The event, held in Kenilworth, heard how more than 10,000 district councillors from across the country are offering local solutions to national problems for those we serve – one family, one street and one place at a time.
The impact of district councils is gaining increasing recognition, not least from an impressive conference line-up of big-name politicians, local government leaders and key influencers, who recognised the integral role districts have in addressing the major challenges of house building, public health and adult social care, and the environment.
Indeed, this was highlighted by podium speaker Communities Secretary James Brokenshire MP, who said: “No-one is better placed to support a bright, positive future than district councils… District councils will be key to us delivering 300,000 homes a year, not just more homes, but better lives and stronger economies.”

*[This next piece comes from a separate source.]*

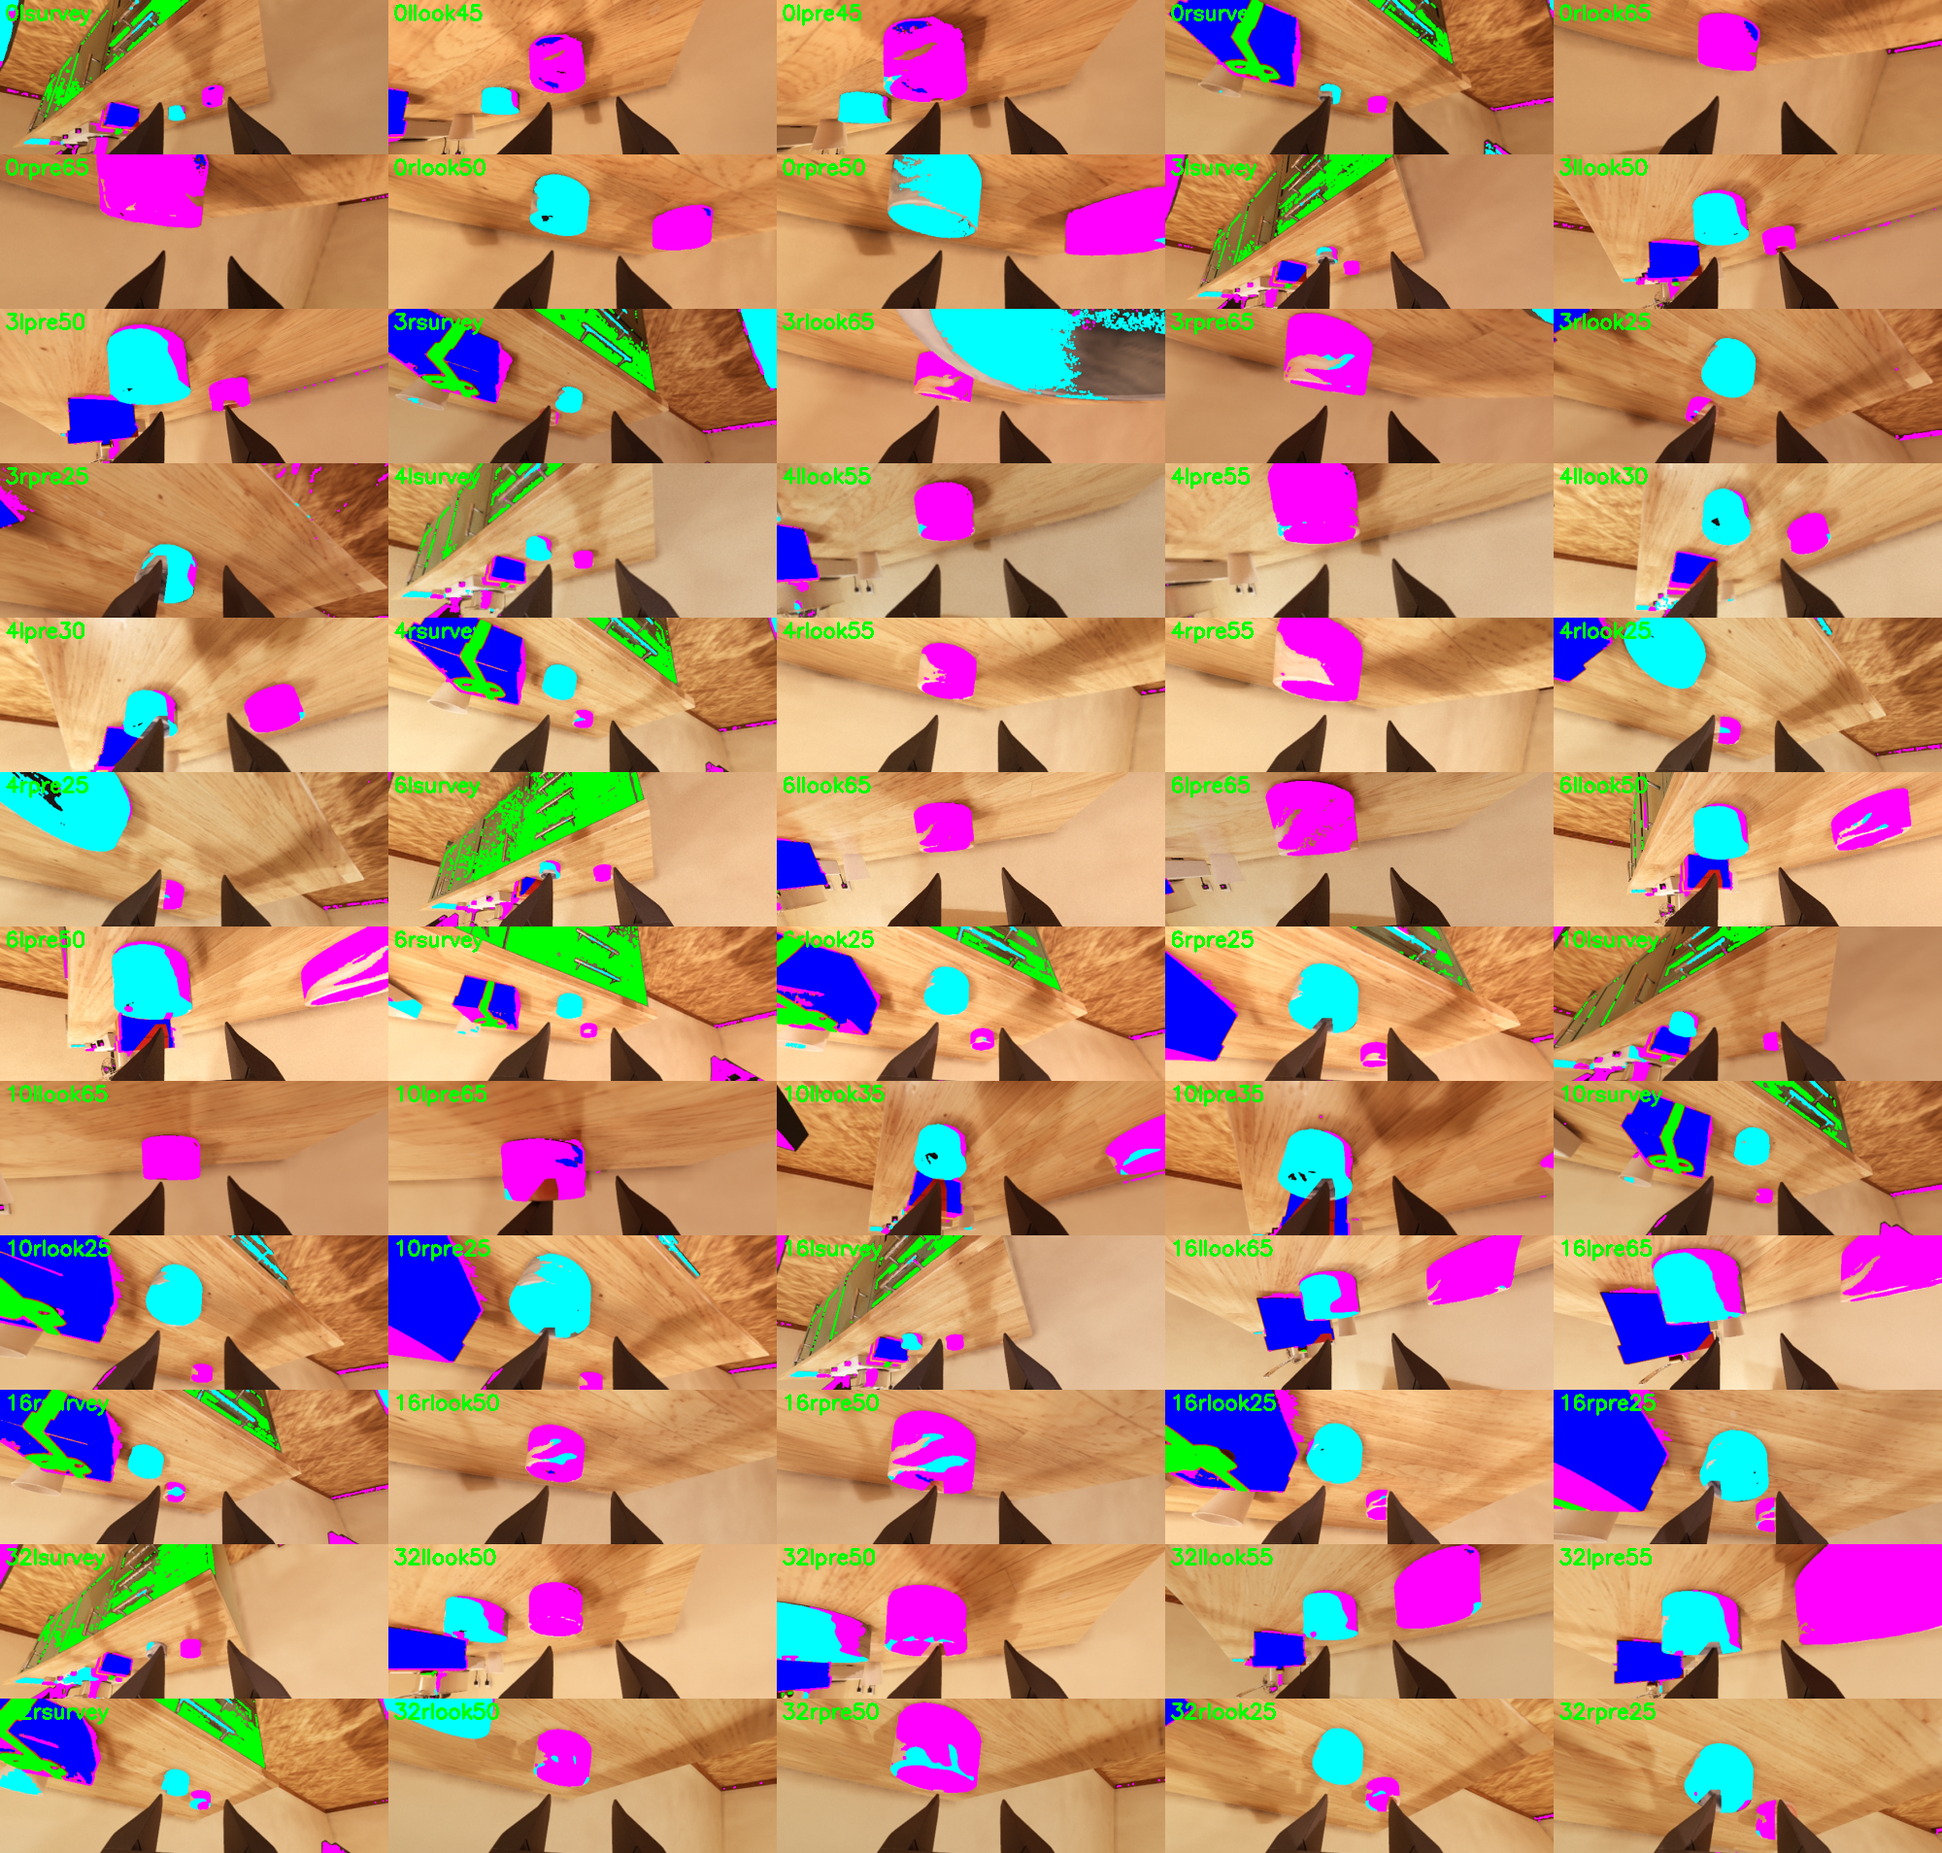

The Minister is right. As the housing and planning authorities, districts are delivering the lion’s share of new homes, with almost 100,000 built last year and planning consents given even faster and in greater numbers than before.
There’s also the £675 million High Streets Fund, which in district/county areas, is only available to districts. To incentivise bids, Local Government Minister Rishi Sunak told delegates that districts “are best placed to bid for the fund and deliver these proposals” to spearhead the transformation of our high streets for a new generation.
“Amid uncertainty around Brexit, the importance of district councils, making that difference to people’s lives – day in, day out – has never been more important”
We also mustn’t forget the landmark lifting of the Housing Revenue Account borrowing cap, to help councils manage housing markets better.
In a changing world and amid uncertainty around Brexit, the importance of district councils, making that difference to people’s lives – day in, day out – has never been more important.
This was highlighted in our conference report, ‘Shaping healthy places: exploring the district role in health’, published in collaboration with the LGA. It details innovative prevention initiatives by district councils to keep people fit and well and out of hospital, saving money for the public purse. Housing and health are linked, and we are the best people to deliver it.
By being able to operate at a size and scale that people understand and can relate to, districts are problem solvers rather than problem raisers. But district councils can do more with a fairer distribution of funding.
Of all councils types, districts have seen the biggest reduction in their spending power since 2015 and it’s now time that this is addressed. We need more funding and we need to reset the relationship between local government and the state.
The Spending Review needs to ensure that powerful incentives to build new homes are retained and that £500 million of the New Homes Bonus already earned by districts is paid as promised.
Communities Secretary James Brokenshire told delegates he will recommend housing growth is incentivised in the Spending Review, while Treasury Minister Liz Truss spoke of the need to reward local areas for new homes being built and “to give more freedom to local councils.”
These are encouraging assurances on vital issues which we will continue to lobby on to ensure Districts are empowered to deliver the difference to improve people’s lives.